In the aftermath of the film, only Nick is there to mourn Gatsby’s death. All of Gatsby’s supposed friends and guests, even Meyer Wolfsheim and Daisy herself, do not attend the funeral. Instead, the people of New York move on to the next amusement, Meyer moves on to the next con, and, crucially, Daisy defers to Tom and lets him bring her away. However, the film has her show regret, as if Tom is somehow forcing her into this, allowing the audience to relieve Daisy from the responsibility of choice.

Thus, the cinematic Gatsby suggests a different theme from that of the novel. Daisy becomes an innocent, a victim of circumstance and social convention. Gatsby is a misunderstood hero rather than a deluded idealist who dehumanized the woman he supposedly loved. Nick Carraway still ends the film disgusted with New York City, but ultimately because of the actions of Buchanan.

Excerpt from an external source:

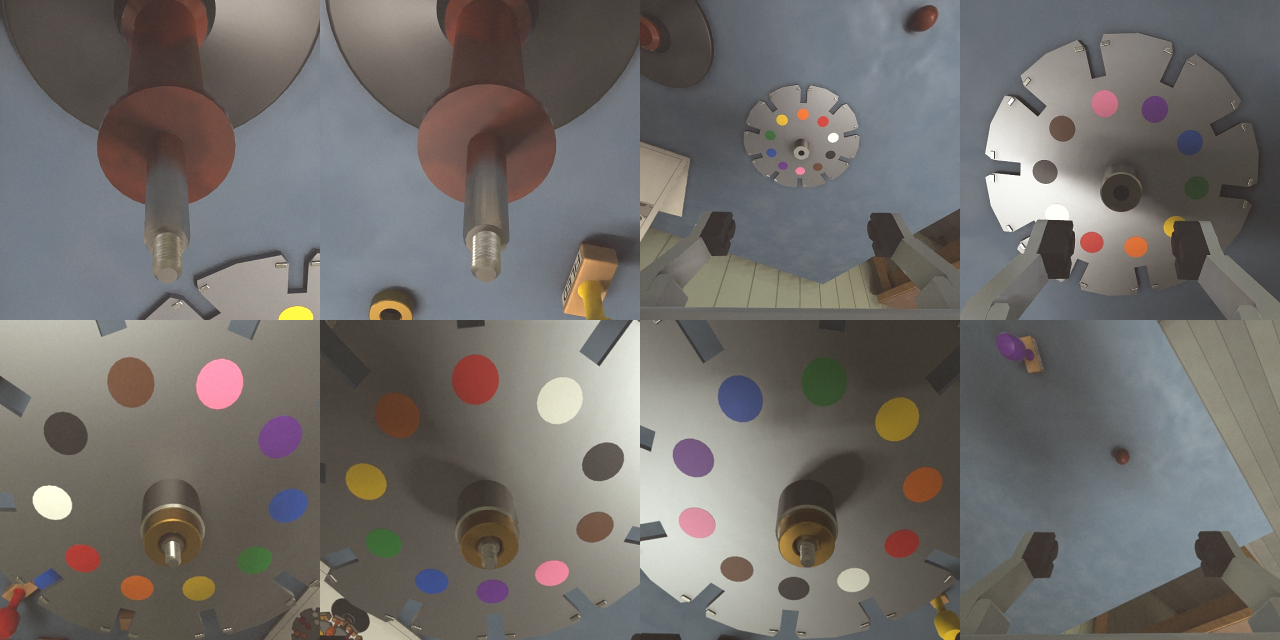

The Great Gatsby is the archetypal American tragedy, the national yearning to transcend boundaries, conventions, and history itself (“Can’t repeat the past? Of course you can.”) before we are pulled under by our own mortality and limitations. It’s meaning of America – the failed revolt against fate.

In contrast, Luhrmann gives us a story of idealism and beauty perverted by The Man, that damn Harvard WASP (somehow from the South too) who put an end to the totally awesome parties that promised so very much. The film is a revolt against the book, an angry insistence that Gatsby’s dreams were pure, his idealism uncorrupted, his fantasy ultimately noble, but he was destroyed by a world he was too good for.

Having stripped Carraway of his own fantasies and projections, Luhrmann’s film unironically echoes Caraway’s tribute that Gatsby is “better than the whole damn lot of them.” If only the children of Jay Z’s new world could “run faster, stretch out our arms farther” than ultimately the Tom Buchanans of the world would be defeated and stop corrupting people’s like Daisy.

Luhrmann’s film is a revolt against difficult truths. And perhaps, in this way, it finally succeeds. It is, after all, Gatsbyesque.